If Ball keeps improving without feeling discomfort, he plans to get back on a basketball court in January. Despite not being able to participate in basketball activities, he joined the team in Nashville and plans to split time rehabbing between Los Angeles and Chicago.
"Any step positive for him promotes a better outlook," DeRozan told ESPN. "He's been the most positive a person can be through this whole process of taking away something he was so great at for these last couple years. ... Even the other day on the team plane, you realized how much we even missed him: being the DJ, playing cards, laughing, joking, talking s---. You miss that.

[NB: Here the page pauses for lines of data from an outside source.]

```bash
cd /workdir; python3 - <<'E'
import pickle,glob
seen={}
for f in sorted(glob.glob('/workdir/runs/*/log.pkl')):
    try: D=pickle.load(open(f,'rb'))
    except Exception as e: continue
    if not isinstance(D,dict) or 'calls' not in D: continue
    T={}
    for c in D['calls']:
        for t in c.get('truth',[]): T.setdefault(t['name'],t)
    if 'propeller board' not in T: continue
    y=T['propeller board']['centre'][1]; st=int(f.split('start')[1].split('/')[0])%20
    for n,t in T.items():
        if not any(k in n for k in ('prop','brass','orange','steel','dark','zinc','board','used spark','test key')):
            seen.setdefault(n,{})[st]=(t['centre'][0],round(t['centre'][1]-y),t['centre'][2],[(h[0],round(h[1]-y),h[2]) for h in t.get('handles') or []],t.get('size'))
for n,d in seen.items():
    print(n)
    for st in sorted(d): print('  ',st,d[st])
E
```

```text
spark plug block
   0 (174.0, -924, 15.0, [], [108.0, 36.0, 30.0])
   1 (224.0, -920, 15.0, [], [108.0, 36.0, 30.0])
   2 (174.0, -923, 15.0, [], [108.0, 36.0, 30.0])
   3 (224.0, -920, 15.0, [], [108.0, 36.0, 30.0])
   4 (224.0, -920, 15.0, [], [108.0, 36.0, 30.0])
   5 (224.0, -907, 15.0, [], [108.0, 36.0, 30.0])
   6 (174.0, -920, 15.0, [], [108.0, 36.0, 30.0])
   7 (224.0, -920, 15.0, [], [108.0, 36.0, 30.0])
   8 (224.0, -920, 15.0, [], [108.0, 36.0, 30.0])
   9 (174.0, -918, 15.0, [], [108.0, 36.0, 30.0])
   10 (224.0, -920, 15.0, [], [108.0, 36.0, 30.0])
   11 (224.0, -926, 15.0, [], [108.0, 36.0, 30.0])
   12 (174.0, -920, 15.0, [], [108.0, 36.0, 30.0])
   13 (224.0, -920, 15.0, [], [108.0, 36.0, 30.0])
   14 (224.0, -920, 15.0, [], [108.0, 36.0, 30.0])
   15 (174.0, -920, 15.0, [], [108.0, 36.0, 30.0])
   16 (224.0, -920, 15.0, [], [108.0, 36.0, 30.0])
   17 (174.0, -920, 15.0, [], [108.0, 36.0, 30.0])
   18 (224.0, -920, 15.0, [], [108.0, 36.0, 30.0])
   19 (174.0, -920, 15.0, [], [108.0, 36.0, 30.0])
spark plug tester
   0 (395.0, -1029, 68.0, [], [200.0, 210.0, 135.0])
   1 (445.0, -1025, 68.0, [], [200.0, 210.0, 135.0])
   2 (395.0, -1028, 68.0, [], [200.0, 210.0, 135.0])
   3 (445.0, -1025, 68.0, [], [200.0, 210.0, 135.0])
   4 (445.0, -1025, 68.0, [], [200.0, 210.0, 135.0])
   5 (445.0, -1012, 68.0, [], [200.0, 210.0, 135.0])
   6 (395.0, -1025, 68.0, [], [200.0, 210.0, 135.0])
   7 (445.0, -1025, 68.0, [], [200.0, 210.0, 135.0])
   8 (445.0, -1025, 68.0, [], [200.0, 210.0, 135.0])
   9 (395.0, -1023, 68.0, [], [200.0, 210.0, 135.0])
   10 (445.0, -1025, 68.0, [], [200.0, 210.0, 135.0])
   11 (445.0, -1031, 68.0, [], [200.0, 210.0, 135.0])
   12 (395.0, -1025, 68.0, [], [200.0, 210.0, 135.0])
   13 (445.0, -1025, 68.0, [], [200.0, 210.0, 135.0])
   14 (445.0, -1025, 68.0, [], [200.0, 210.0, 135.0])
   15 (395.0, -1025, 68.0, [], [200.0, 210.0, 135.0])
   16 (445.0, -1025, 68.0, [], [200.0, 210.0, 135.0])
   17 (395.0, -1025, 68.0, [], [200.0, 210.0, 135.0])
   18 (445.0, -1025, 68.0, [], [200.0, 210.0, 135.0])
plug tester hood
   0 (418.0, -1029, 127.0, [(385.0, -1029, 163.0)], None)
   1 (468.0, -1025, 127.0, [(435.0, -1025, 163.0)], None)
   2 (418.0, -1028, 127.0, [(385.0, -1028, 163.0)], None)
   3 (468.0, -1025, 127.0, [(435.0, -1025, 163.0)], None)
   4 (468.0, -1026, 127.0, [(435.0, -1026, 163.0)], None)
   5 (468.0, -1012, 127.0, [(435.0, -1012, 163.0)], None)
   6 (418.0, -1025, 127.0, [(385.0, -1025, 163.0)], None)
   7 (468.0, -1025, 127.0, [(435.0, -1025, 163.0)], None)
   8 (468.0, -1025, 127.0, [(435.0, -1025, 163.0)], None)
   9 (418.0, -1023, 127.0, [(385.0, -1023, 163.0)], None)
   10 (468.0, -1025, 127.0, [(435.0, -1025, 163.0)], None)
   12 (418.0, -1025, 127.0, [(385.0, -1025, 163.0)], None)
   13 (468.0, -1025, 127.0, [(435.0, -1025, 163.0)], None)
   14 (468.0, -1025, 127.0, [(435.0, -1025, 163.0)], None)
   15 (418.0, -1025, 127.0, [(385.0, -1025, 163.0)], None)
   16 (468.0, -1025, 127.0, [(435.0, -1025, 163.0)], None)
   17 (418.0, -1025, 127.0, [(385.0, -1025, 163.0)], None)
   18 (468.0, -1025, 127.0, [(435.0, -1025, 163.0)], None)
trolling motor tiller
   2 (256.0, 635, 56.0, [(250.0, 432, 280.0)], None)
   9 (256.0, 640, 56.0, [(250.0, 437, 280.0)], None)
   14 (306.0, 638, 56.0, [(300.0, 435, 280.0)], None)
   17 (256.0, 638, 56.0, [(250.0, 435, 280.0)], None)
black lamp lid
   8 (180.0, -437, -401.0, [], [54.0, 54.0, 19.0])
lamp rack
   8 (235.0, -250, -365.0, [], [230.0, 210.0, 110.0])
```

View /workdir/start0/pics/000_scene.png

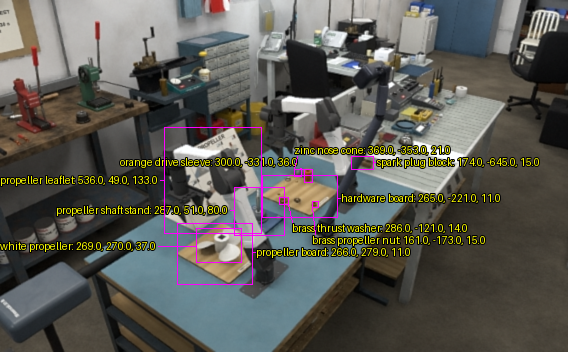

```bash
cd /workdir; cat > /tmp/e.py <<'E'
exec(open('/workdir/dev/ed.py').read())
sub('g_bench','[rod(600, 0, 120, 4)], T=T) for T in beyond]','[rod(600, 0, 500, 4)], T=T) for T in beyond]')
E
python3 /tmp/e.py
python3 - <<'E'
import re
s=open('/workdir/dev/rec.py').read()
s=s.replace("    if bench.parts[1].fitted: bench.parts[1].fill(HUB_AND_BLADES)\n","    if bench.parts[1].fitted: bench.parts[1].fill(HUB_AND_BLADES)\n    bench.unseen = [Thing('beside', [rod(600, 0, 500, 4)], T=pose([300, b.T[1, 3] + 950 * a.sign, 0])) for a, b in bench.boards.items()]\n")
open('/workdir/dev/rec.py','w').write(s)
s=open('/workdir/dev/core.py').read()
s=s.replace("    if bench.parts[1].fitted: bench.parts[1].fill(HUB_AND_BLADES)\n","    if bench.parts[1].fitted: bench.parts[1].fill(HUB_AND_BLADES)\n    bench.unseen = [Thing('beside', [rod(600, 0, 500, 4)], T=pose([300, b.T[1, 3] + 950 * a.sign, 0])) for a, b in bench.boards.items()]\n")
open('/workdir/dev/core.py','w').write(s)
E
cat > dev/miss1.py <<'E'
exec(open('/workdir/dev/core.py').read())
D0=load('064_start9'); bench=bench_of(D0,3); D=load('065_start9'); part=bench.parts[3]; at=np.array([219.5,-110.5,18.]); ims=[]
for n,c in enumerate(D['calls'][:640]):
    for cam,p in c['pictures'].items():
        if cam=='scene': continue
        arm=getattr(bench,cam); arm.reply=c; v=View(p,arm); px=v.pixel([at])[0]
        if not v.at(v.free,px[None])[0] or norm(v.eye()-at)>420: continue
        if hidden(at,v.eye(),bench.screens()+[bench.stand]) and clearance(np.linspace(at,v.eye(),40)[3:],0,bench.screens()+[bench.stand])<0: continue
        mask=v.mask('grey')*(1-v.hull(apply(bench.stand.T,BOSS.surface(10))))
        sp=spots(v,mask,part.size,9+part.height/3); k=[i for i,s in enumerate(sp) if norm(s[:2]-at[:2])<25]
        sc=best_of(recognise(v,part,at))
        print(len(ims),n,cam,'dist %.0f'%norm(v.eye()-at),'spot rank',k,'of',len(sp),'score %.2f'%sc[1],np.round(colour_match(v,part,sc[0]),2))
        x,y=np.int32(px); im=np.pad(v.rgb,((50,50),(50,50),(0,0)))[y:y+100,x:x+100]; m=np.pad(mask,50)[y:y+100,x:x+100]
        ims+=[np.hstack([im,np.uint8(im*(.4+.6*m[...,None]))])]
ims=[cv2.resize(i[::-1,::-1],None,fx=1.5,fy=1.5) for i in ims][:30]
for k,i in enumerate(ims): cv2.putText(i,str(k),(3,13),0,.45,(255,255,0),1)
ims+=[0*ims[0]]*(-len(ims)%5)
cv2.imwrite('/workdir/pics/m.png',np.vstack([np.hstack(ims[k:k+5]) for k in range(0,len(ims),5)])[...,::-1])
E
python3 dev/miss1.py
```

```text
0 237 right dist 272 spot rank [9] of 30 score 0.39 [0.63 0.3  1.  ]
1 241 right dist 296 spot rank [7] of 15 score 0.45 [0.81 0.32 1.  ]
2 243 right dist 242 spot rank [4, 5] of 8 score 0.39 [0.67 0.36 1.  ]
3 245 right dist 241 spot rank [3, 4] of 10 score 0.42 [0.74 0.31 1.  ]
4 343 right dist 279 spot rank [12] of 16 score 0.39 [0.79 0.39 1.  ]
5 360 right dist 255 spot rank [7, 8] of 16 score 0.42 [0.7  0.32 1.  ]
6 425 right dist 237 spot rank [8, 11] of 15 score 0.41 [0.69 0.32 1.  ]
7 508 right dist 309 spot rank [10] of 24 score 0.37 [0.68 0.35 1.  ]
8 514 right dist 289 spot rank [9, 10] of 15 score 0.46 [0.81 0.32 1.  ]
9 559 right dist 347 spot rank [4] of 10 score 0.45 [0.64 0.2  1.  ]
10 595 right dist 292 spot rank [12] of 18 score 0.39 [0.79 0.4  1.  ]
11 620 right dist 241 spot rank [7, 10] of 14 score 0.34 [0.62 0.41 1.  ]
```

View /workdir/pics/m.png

Just to see him in rare form like that means a lot."
And while it might come as a surprise, maintaining that positive outlook, even in the face of such an extended absence, has come naturally to Ball.
"That maybe sounds hard, but for me at the end of the day, I know that I'm still very blessed and I'm still better off than a lot of people in the world," he said. "I can't complain about the injuries that I've had. I still have a great life. A lot of my family is healthy. Besides basketball, there's no real struggles in my life and I'm just blessed for that."